Center for Geodata and Analysis, Faculty of Geographical Science, Beijing Normal University, Beijing 100875, China.
School of Hydraulic Engineering, Dalian University of Technology, Dalian 116024, China.
Sci Total Environ. 2023 Oct 1;893:164852. doi: 10.1016/j.scitotenv.2023.164852. Epub 2023 Jun 17.

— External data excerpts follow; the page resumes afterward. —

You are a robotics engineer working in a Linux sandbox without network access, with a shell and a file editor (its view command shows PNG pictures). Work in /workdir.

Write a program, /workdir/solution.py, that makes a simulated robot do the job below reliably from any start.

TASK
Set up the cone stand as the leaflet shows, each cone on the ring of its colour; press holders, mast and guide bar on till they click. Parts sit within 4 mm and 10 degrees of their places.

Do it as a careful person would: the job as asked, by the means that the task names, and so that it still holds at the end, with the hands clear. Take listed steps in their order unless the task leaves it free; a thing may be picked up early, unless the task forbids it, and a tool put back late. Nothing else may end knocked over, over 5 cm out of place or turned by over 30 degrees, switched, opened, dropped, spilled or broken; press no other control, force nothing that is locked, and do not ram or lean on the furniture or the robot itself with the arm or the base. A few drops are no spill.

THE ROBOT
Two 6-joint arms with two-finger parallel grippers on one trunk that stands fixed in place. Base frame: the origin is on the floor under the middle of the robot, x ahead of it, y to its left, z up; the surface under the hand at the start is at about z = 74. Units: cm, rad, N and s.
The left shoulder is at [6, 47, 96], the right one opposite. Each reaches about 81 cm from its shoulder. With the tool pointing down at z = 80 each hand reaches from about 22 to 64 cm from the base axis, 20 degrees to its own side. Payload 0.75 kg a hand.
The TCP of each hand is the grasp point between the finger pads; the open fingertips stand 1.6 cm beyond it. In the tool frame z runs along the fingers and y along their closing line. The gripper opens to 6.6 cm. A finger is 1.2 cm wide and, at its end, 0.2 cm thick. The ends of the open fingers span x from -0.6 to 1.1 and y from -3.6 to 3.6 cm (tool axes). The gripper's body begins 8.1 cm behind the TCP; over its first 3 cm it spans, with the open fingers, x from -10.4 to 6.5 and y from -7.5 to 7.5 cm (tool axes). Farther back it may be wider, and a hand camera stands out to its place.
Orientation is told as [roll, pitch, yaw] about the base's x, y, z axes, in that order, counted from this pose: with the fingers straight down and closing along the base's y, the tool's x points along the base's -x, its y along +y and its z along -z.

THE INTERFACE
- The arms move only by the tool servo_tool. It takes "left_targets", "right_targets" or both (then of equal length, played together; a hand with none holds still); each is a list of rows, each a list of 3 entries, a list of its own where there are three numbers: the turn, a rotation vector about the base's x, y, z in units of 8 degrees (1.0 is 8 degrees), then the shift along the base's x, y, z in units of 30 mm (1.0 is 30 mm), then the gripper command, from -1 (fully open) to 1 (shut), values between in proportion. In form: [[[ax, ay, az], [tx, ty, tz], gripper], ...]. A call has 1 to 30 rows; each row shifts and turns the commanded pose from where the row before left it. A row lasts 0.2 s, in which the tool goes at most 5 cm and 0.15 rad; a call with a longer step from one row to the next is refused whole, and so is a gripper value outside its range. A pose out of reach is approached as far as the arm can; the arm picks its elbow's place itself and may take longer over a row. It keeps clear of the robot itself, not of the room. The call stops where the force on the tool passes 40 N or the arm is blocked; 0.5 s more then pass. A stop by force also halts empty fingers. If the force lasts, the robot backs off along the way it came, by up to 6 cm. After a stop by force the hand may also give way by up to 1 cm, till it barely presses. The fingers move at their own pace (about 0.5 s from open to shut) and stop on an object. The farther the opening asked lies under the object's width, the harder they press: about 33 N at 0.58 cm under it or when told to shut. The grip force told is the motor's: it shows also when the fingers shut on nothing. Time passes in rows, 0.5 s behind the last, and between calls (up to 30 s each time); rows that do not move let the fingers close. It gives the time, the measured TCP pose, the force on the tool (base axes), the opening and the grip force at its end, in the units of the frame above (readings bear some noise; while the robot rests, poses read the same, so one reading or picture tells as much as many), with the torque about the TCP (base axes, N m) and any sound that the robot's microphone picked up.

The assessment of flood risk and resilience has become increasingly important in recent years for effective urban flood management. While flood resilience and risk are two distinct concepts with unique assessment metrics, there is lack of quantitative analysis and understanding of the relationship between them. This study aims to investigate this relationship at the grid cell level in urban areas. To assess flood resilience for high-resolution grid cells, this study proposes a performance-based flood resilience metric, which is calculated using the system performance curve based on flood duration and magnitude. Flood risk is calculated as the product of maximum flood depth and probability, considering multiple storm events. The case study of Waterloo in London, UK is analyzed using a two-dimensional cellular automata-based model CADDIES, which consists of 2.7 million grid cells (5 m × 5 m). The results indicate that over 2 % of grid cells have risk values exceeding 1. Furthermore, there is a 5 % difference in resilience values below 0.8 between the 200-year and 2000-year design rainfall events, specifically 4 % for the former and 9 % for the latter. Additionally, the results reveal a complex relationship between flood risk and resilience, though decreasing flood resilience generally leads to increasing flood risk. However, this relationship varies depending on the land cover type, with building, green land, and water body cells showing higher resilience for the same level of flood risk compared to other land uses such as roads and railways. Classifying urban areas into four categories, including high risk vs. low resilience, high risk vs. high resilience, low risk vs. low resilience, and low risk vs. high resilience, is crucial in identifying flood hotspots for intervention development. In conclusion, this study provides an in-depth understanding of the relationship between risk and resilience in urban flooding, which could help improve urban flood management. The proposed performance-based flood resilience metric and the findings from the case study of Waterloo in London could be valuable for decision-makers in developing effective flood management strategies in urban areas.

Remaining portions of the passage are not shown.